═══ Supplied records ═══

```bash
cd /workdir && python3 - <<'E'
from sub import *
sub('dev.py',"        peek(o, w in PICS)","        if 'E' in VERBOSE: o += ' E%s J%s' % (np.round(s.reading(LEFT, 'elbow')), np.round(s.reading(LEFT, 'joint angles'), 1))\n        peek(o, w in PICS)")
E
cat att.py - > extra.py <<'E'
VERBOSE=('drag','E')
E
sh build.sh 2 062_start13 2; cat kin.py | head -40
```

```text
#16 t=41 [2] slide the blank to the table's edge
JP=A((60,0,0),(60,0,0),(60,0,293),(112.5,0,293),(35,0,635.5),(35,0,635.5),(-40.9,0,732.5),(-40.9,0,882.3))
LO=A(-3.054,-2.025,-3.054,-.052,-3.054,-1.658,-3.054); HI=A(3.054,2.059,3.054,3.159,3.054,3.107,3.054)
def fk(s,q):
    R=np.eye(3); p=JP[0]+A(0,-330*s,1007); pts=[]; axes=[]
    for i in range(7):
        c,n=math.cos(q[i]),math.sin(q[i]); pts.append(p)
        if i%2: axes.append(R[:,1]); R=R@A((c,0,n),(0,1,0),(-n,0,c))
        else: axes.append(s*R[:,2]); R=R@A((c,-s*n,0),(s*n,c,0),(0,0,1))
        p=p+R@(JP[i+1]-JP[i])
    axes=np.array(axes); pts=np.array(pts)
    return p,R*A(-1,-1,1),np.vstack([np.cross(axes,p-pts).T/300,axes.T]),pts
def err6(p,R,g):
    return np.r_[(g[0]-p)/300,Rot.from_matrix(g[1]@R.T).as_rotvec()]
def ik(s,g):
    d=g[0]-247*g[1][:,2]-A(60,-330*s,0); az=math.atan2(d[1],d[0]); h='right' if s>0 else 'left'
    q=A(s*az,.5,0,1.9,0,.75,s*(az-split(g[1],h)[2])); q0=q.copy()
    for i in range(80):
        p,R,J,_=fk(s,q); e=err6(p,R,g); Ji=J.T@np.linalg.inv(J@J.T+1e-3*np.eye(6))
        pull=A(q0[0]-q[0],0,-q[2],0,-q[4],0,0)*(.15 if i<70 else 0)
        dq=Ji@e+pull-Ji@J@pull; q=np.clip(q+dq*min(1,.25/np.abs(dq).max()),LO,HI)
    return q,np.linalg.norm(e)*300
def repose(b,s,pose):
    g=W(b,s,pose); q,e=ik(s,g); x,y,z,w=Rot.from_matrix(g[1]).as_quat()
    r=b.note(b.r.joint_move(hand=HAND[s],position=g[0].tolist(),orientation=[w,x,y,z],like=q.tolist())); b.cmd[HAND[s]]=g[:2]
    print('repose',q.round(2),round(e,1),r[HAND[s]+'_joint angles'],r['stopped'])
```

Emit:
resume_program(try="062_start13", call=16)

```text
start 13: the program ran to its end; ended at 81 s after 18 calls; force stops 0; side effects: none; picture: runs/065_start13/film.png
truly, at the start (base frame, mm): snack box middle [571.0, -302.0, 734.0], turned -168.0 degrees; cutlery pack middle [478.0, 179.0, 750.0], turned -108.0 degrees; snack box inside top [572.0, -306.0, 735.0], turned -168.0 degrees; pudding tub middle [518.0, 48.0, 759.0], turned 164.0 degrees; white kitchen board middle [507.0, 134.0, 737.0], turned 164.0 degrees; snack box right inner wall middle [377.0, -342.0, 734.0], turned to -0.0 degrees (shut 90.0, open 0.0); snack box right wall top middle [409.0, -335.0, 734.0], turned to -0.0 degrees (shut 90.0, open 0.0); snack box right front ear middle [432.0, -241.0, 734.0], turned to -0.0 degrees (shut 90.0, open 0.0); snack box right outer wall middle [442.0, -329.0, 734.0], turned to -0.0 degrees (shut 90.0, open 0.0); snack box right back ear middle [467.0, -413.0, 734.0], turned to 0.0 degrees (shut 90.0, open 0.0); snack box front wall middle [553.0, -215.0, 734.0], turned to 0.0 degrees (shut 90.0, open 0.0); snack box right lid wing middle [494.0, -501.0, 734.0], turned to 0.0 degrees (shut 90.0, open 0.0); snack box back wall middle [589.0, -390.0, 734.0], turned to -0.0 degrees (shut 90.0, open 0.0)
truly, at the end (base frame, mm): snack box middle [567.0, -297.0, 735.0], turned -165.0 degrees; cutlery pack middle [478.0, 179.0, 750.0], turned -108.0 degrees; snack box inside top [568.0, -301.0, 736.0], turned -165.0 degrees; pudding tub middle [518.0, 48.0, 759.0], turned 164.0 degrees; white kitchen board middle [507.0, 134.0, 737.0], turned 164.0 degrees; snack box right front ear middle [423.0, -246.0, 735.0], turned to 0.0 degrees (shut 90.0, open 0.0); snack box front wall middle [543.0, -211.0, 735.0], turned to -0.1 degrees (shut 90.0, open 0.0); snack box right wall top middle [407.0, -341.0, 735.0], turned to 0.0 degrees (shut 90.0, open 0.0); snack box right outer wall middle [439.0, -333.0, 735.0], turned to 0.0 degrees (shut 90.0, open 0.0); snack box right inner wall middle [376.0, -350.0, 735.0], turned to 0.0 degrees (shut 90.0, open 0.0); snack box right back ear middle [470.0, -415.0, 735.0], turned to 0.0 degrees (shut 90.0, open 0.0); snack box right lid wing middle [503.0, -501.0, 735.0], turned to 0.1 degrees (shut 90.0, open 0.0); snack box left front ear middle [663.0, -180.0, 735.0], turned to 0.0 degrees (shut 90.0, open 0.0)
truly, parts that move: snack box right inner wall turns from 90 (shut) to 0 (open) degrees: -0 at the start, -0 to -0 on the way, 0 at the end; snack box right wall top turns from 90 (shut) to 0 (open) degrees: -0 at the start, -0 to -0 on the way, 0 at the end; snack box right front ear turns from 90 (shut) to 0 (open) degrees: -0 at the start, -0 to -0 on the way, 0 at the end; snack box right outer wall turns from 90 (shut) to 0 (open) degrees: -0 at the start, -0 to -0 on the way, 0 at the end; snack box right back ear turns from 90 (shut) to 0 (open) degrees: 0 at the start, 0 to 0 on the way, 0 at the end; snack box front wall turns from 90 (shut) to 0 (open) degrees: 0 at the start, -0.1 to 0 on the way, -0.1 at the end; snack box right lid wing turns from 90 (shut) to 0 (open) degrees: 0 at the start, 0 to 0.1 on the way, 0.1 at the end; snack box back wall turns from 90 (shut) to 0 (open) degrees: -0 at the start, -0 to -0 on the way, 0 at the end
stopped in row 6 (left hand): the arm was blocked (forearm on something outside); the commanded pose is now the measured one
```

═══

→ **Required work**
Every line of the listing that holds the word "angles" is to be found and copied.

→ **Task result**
sub('dev.py',"        peek(o, w in PICS)","        if 'E' in VERBOSE: o += ' E%s J%s' % (np.round(s.reading(LEFT, 'elbow')), np.round(s.reading(LEFT, 'joint angles'), 1))\n        peek(o, w in PICS)")
    print('repose',q.round(2),round(e,1),r[HAND[s]+'_joint angles'],r['stopped'])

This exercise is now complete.